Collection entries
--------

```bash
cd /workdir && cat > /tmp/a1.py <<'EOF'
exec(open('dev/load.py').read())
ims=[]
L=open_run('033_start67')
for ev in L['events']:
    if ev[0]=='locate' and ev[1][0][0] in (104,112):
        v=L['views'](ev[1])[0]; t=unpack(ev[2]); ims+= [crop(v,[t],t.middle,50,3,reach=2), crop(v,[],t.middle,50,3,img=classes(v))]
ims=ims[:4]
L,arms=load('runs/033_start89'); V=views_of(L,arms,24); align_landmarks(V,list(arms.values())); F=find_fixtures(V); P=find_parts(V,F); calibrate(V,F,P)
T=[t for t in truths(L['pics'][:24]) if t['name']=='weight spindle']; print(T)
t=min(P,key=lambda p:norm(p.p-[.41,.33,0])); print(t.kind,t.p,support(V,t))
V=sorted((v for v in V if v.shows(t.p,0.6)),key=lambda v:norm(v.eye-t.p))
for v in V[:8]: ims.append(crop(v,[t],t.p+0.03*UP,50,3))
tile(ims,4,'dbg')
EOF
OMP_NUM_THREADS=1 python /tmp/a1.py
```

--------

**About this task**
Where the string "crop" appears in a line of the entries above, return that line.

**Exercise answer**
        v=L['views'](ev[1])[0]; t=unpack(ev[2]); ims+= [crop(v,[t],t.middle,50,3,reach=2), crop(v,[],t.middle,50,3,img=classes(v))]
for v in V[:8]: ims.append(crop(v,[t],t.p+0.03*UP,50,3))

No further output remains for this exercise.